私のバイトは、大学の新入生に体験型のプロジェクトをしてもらう講座を運営するスタッフだった。しかも、3年生にして、この講座を立ち上げる第1期のスタッフになってしまったのだ。
プロジェクトといっても色々ある。食堂の新メニューを考えたり、企業のパンフレットやPVを作ったり、次の新入生向けの記事を作成したりなど幅が広い。そして、生協側から提示されるプロジェクトを、受講生には約10回の講座で体験してもらわなければならない。
みんなが手探りで、失敗と成功をフィードバックしながら講座を進めていくしかなかった。全員がルーキーで、同僚で、上司も部下も関係なかった。
それでも、3年生という立場から、リーダーに任命された。リーダーである以上、他のスタッフに指示を出すことが求められる。
「次はどうしたらいいですか」
そう聞かれても、私だってどうしたらいいか分からない。
1週間先の講座内容さえ、ぎりぎりまで修正を繰り返す。ようやく形になって、講座にこぎつけても、進捗がかんばしくなかったり、迷走していたりした。

料金と見合ったものを提供するため前に立ち、厳しいことを言い続ける

講座が終わり、受講生が帰った後の振り返り会で、私は前に立ち厳しいことを言い続けた。
「私たちはスタッフだから、受講生と一緒の目線で講座をやっていたらダメ」
「スタッフの姿を、受講生はしっかりみている。気を抜いた姿を見せるな」
「報告をして。そうじゃないと、問題を共有できないし、対処もできない」
「事前にスライドやノート欄をチェックする。準備ができなければ、スタッフではない」

特に1年目は褒めることを、ほとんどしなかったように思う。褒めようと思っても、褒められるところを見つけられなかった。
スタッフ個人の頑張りは、もちろん褒められるものだったし、個人的に伝えたりはした。けれど、リーダーである以上、講座を成功させなければならない。
1年目をなあなあで済ませたら、この講座は来年度にはなくなってしまうだろう。そして、なにより、お金を払って講座を受講してもらっている以上、それに見合ったものを提供する義務がある。これは、仕事であるのだから。
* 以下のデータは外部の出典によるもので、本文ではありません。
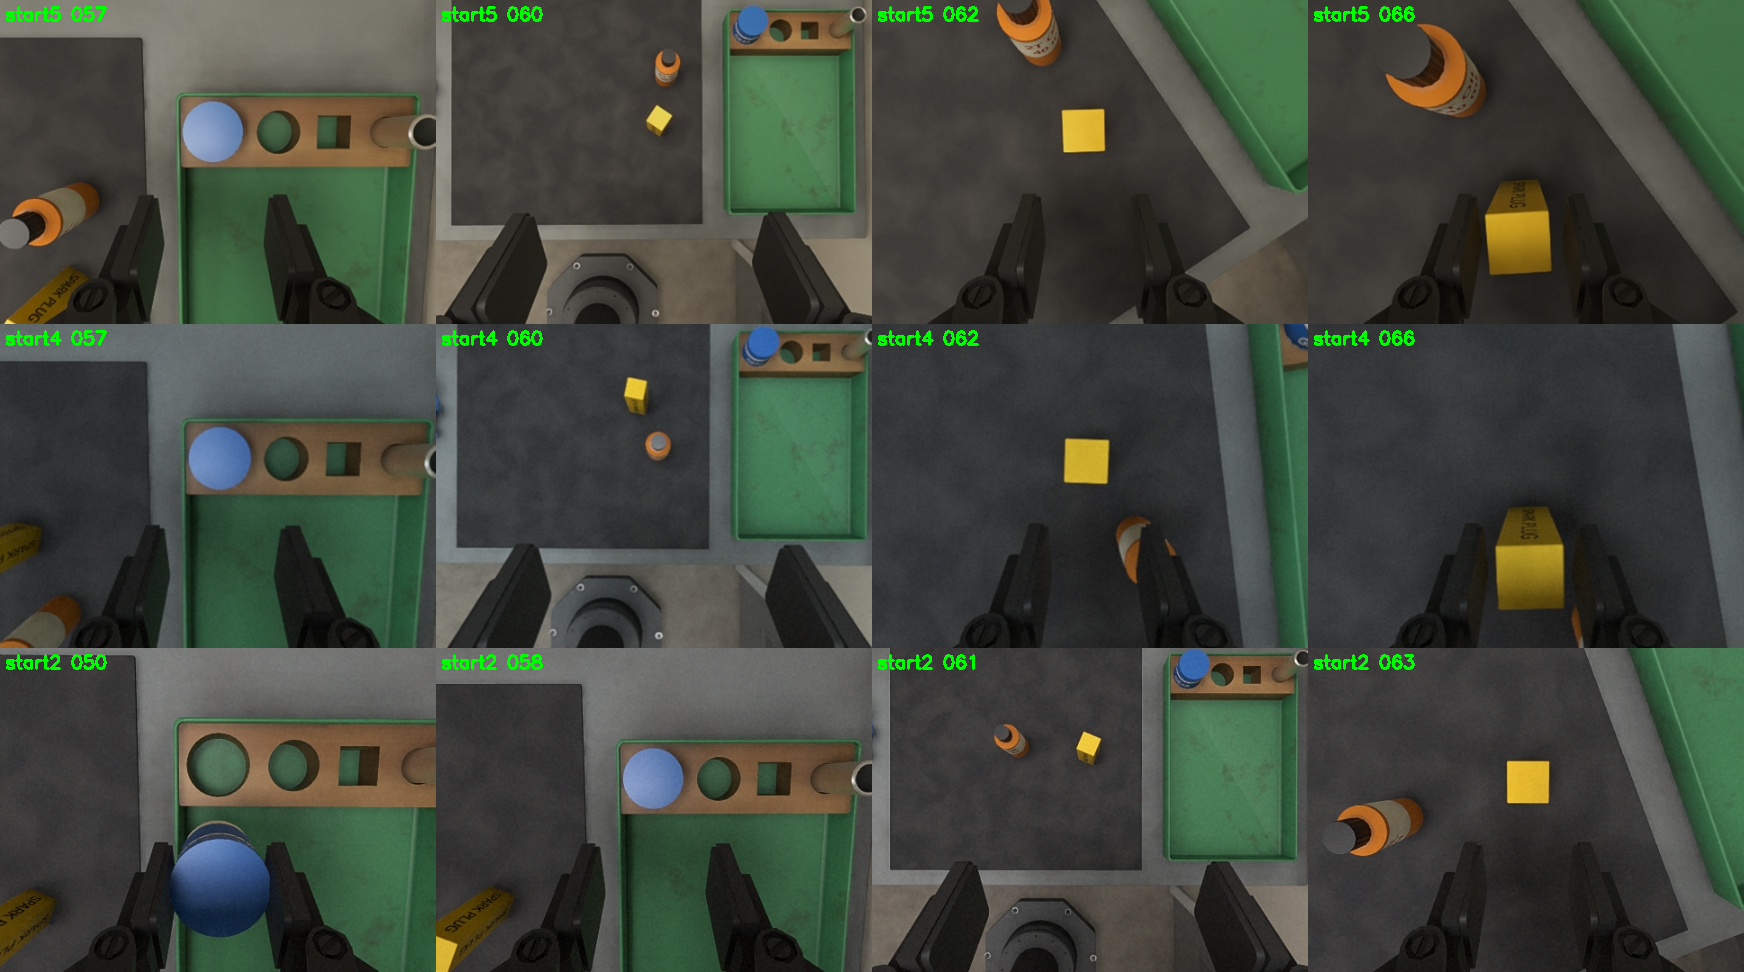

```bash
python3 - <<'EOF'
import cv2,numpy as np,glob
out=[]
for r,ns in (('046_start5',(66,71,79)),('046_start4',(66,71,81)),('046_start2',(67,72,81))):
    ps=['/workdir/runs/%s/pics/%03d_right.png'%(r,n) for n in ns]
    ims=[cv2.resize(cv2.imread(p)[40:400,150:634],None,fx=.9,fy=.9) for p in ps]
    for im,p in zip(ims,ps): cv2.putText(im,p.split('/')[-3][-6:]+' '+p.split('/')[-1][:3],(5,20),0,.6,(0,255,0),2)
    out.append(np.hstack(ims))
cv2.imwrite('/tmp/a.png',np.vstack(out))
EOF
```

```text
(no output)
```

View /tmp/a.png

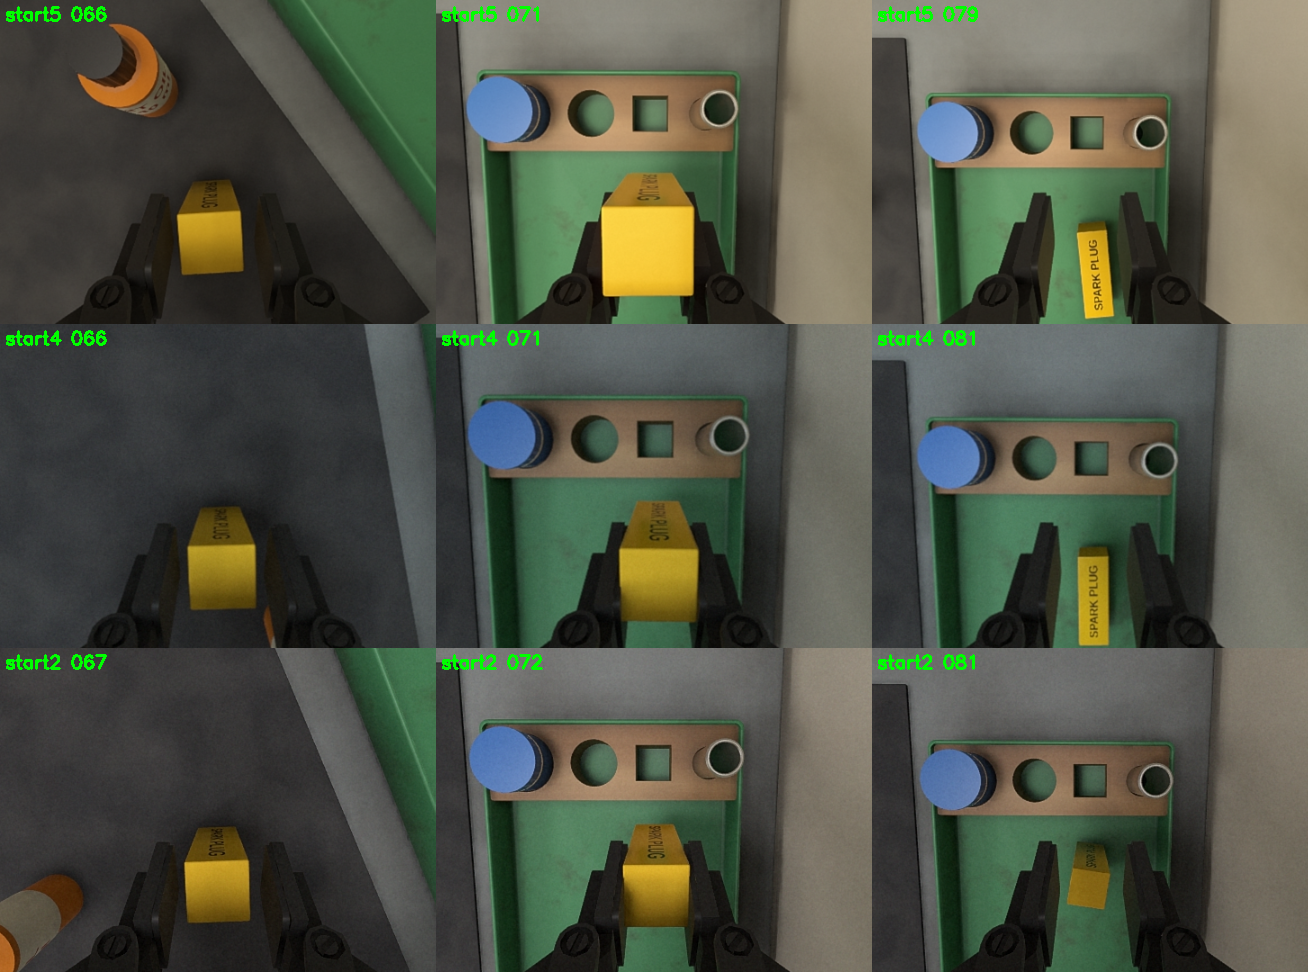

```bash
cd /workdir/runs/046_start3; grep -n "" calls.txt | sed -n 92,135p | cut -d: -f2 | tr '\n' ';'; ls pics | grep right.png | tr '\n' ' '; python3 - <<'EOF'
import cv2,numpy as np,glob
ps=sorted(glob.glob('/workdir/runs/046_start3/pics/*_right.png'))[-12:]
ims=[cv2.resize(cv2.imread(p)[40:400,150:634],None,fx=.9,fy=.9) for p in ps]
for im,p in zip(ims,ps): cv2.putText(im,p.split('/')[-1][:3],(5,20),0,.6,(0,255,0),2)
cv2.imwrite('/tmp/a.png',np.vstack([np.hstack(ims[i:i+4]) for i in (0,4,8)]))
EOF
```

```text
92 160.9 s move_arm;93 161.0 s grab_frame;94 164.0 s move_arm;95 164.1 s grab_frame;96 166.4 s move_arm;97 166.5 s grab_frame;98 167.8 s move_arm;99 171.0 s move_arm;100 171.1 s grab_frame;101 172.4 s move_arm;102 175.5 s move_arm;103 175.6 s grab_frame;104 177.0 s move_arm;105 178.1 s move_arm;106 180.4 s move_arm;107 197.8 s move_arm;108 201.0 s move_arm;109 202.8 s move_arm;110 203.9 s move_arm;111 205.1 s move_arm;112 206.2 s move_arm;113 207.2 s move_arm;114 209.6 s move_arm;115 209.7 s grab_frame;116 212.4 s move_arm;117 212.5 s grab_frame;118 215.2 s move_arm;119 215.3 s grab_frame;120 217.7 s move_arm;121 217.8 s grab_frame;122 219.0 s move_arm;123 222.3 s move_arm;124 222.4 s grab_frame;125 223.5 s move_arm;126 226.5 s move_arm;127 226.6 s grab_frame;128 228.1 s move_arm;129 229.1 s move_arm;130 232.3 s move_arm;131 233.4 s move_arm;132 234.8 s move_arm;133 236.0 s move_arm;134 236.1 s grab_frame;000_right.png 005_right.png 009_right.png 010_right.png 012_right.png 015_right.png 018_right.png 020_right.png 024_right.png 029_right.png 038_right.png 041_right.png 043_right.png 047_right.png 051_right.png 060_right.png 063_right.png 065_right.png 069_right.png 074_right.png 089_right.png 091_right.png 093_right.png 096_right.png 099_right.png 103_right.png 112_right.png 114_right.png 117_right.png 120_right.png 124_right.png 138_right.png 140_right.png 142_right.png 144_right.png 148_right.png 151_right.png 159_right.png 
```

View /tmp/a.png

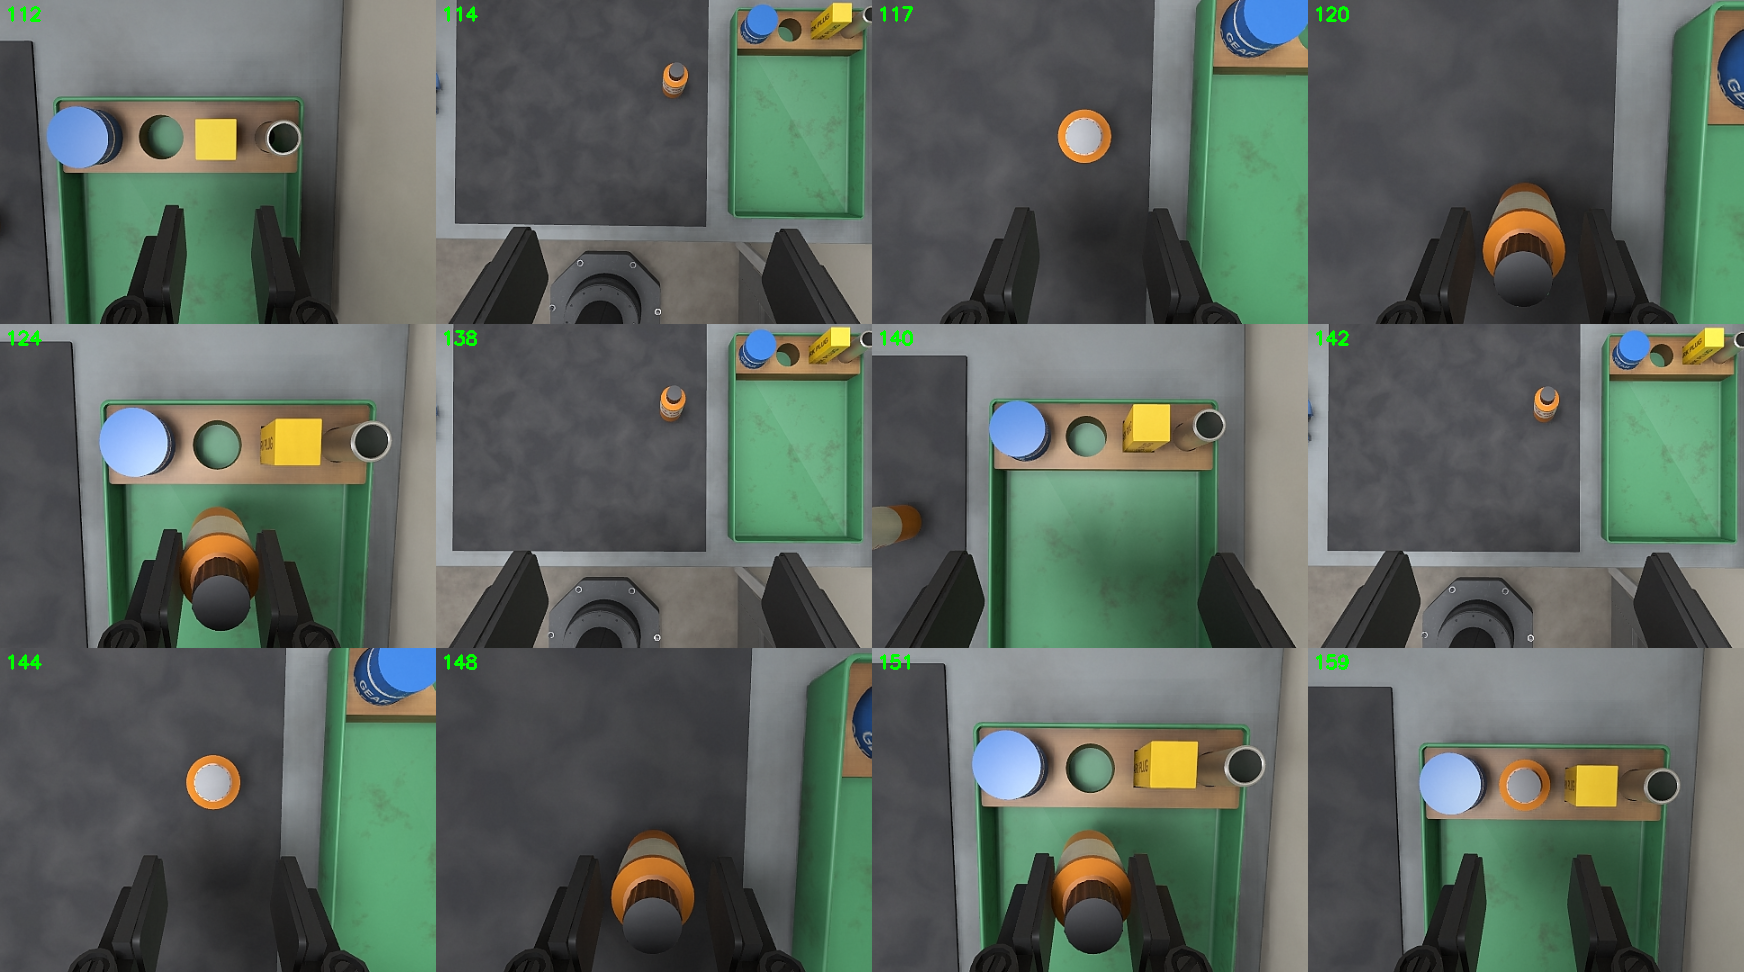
必要悪を理解し、見てくれる人がいることは、とても幸福なこと

4人いるリーダーのうち、私がもっとも厳しく、怖い上司であったことは間違いない。後輩たちは、私に相談するのも気が引けただろう。
私は他のスタッフの前で、偉そうに叱責するものの、内心では「そんな立派な人間ではないのに」という思いが常にあった。叱った後は、同期に「あんなこと言ったけど、よかったのかなあ」と泣きついたりもした。
それでも叱り続けたのは、生協の職員さんが「小木ちゃんが、そういう役をしてくれるから講座が回る。しんどいとこだけど、ありがとう」と言ってくれるからだ。
見ていてくれる人がいる。職員さんと、そして同期のリーダー3人は私が必要悪であると分かっていてくれる。その信頼と役目の重さは、優しいだけの上司では得られないものだった。
上司になると、途端に孤独になる。他のスタッフから切り離された、別の存在になってしまう。しかし、見ていてくれる人は必ずいる。そして、影の頑張りを認めてくれる。それは、何物にも代えがたい報酬であると思う。
大学生にして、この「見ていてくれる人」の存在を知ることができたのは、とても幸福なことだと、私は思っている。